Practices agreeing to the IMPACT service invited selected patients of theirs to attend for a structured asthma review by nurses trained to diploma level in this field. All patients at British Thoracic Society treatment steps 1 and 2 and, in some cases, step 3 were eligible for their asthma to be reviewed (see Figure 1), irrespective of the patient's level of control. However, subsequent refinement of selection was offered as an option for the practices, based mainly on a number of factors identified by a search of the practice's computerised medical record computer systems using 77 predetermined clinical parameters (including prescribing, particularly of short-acting β2-agonist bronchodilators) and healthcare utilisation data. Patients were also sent asthma control questionnaires — the so called ‘Royal College of Physicians 3-Questions’).13 In most instances all patients from the practice asthma register were invited for review unless, for example, they had been reviewed by the practice in the few weeks prior to initiation of the service.

Figure 1
figure 1

Flow chart showing process from practice request for service by National Services for Health Improvement (NSHI) to asthma review by trained nurses

During the asthma review, all patients using pMDIs had at least two assessments both by observation by the nurse and assessment using the Vitalograph Aerosol Inhalation Monitor (AIM),4,14,15 with provision of education on inhaler technique after testing if appropriate. The AIM measures inspiratory flow, ongoing flow, synchronisation, and breath-holding. A colour-coded response indicates the quality of three parameters of the patient's inhaler technique:

  • Inspiratory flow between 10 and 50L/min: the AIM associates flow with the firing (actuation) of the placebo canister. Firing is acceptable when the canister is depressed while the flow rate is within the acceptable (green) range.

  • Synchronisation: the green light shows when the patient has achieved the correct flow (i.e. between 10 and 50L/min) for at least 1.5 seconds of the 3 seconds following firing (actuating) the placebo device.

  • Breath-holding: breath-hold at end of inspiration for at least 5 seconds.

The flowhead (i.e. a ‘dummy’ pMDI) is calibrated to the instrument. All flows have a tolerance of ±5L/min (personal communication, Vitalograph).

All patients previously prescribed and currently using pMDIs had at least two assessments using AIM, with inhaler technique education if appropriate. Visual observation and use of the Clement-Clarke In-Check™ device was used by the nurses in parallel with the AIM assessment. This information was used by the nurses when teaching patients to use their device correctly. Any changes to medication were implemented by the nurses according to the pre-agreed practice protocol. Following clinic assessment, all patients were discussed in detail by the nurses with the patient's GP who decided on future management.

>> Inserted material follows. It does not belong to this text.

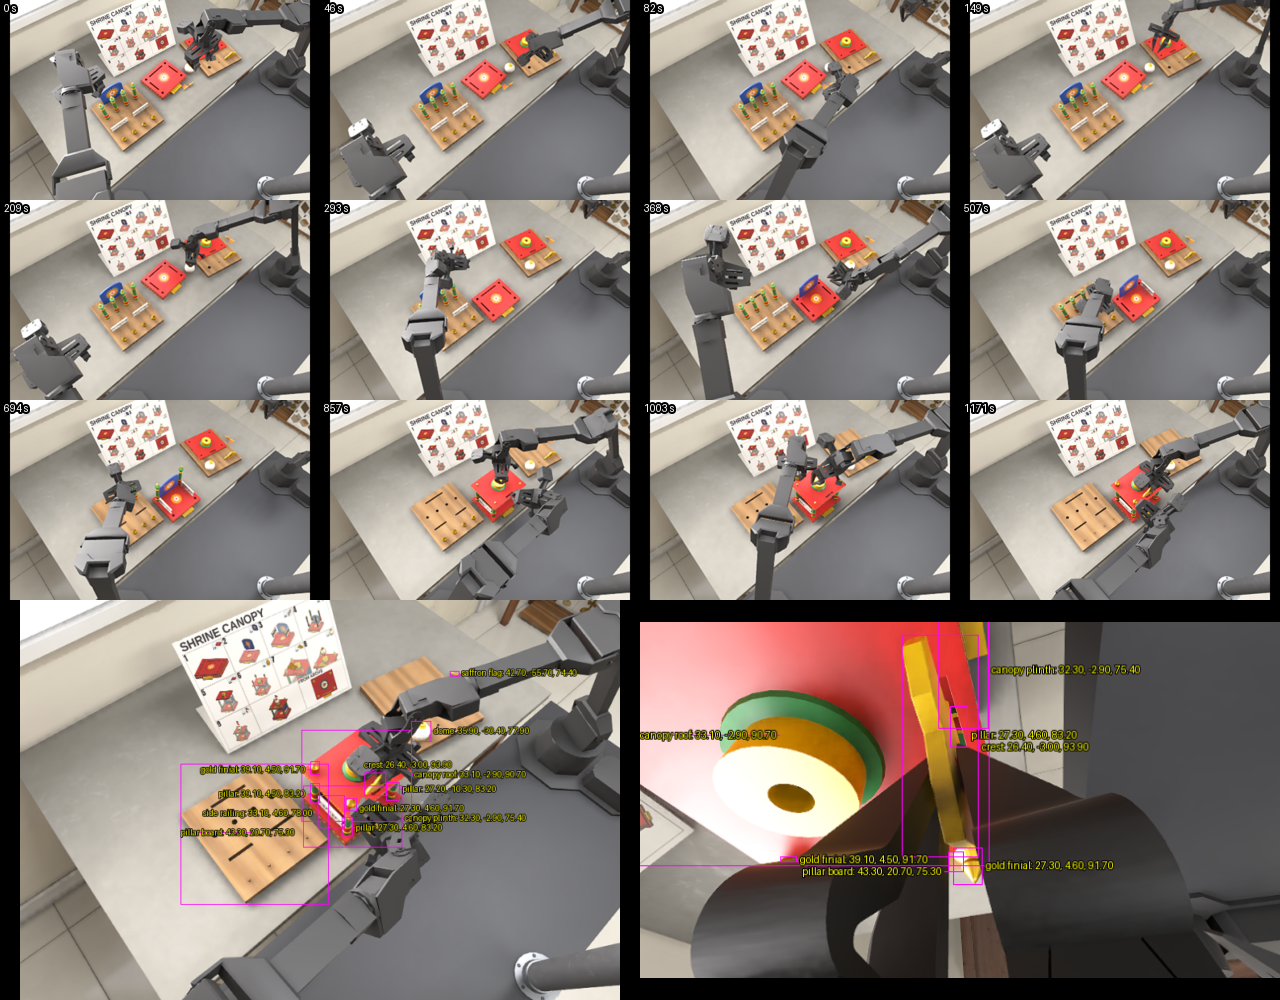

In addition, all patients had their asthma control assessed using the parameters of asthma control described in the GINA strategy,6 which includes the presence of asthma symptoms in the day or night; limitation of activity; use of reliever medication; and lung function in the previous week. This system for assessing asthma control is a working scheme based on current opinion and has not been formally validated. However, this classification has been shown to correlate well with the Asthma Control Test and with assessment of asthma control according to the US National Expert Panel Report 3 guidelines.6

Patients’ asthma was classified as controlled, partly controlled, or uncontrolled using this GINA tool. Controlled asthma is defined according to GINA as follows: <2 episodes of daytime symptoms, <2 episodes of using reliever medication, no night time symptoms, no limitation of activity, and normal lung function in the previous week.6

All information processed was solely for the purpose of carrying out the service and complied fully with the Nursing and Midwifery Council (NMC) Code of Conduct (Nursing Staff),16 ABPI Code of Practice 2008,17 Caldicott Principles,18 and the UK Data Protection Act 1998.19

All identifiable patient data remained in the practice together with any reports generated. As this service was provided by National Services for Health Improvement (NSHI) at the request of and in accordance with agreed practice protocols, ethics approval was not deemed to be necessary.

Data analysis

The results of the inhaler technique testing using the AIM machine were analysed by comparing the success or failure of the test against GINA control using the χ2 statistic using the cross-tabulation function of SPSS V.18 for Mac.


Asthma patient reviews were performed by the IMPACT nurses on 3,981 patients (46% male) in 15 general practices during 2009. The age distribution of these patients was as follows: 806 (20%) <16 years, 1,128 (28%) aged 17–45 years, 1,664 (42%) aged 46–75 years, and 374 (9%) aged >76 years; nine had missing data. Accurate data on reliever and preventer inhaler device prescriptions were available for 3,686 and 2,887 patients, respectively. Reliever devices prescribed included dry powder inhalers (n=316 (9%), comprising Accuhalers, Clickhalers, Diskhalers, Easyhaler, Novolizers, Pulvinal, Turbohalers and Twisthalers) as well as breath-actuated pMDIs (n=469 (13%), comprising Autohaler and Easi-Breathe®). pMDIs alone were prescribed for 2,375 patients (64%) and together with spacers in 525 patients (14%). One patient was on nebulised terbutaline.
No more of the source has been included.